Of course, Paige’s most interesting — and more movie-worthy — years come after the conclusion of the film, for better or worse. After a serious neck injury, Paige was suspended from in-ring competition due to failing multiple drug tests, which she claimed was because of medication prescribed after the surgery. After that, things went from bad to worse.

Before the last scene in the biopic, Dwayne “The Rock” Johnson refers to Morgan as “Sex Tape,” citing he “makes people famous.” This is, of course, in reference to the unconsented release of sensitive videos of Paige in real life. She fell out of WWE’s good graces and entered a long series of terrible headlines involving then-boyfriend and former WWE superstar Alberto Del Rio.

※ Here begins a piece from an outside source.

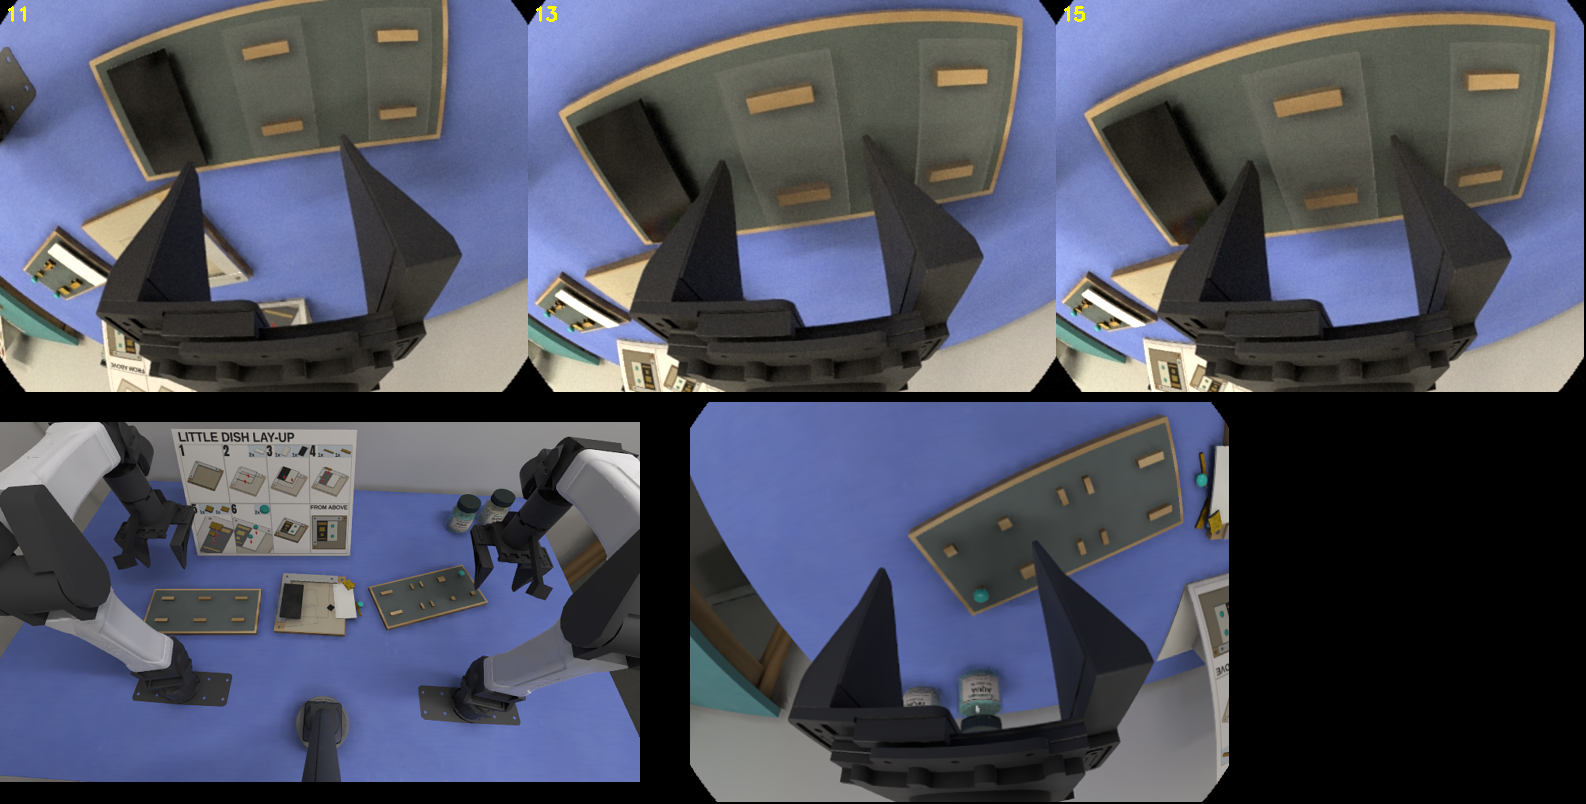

After dumping Del Rio and getting cleared from her injuries, Paige returned to WWE in glorious fashion only to be seriously injured again, this time calling for Paige to retire from in-ring professional wrestling competition at only 25 years old.

To the untrained eye, “Fighting with My Family” tells a heartwarming story of a young Brit’s success in a business not yet ready for women’s successes. But to anyone knowledgeable about Paige’s illustrious career, it delivers a watered-down generic version of a very attractive woman’s journey to WWE, basically just serving as a movie-length advertisement for the company.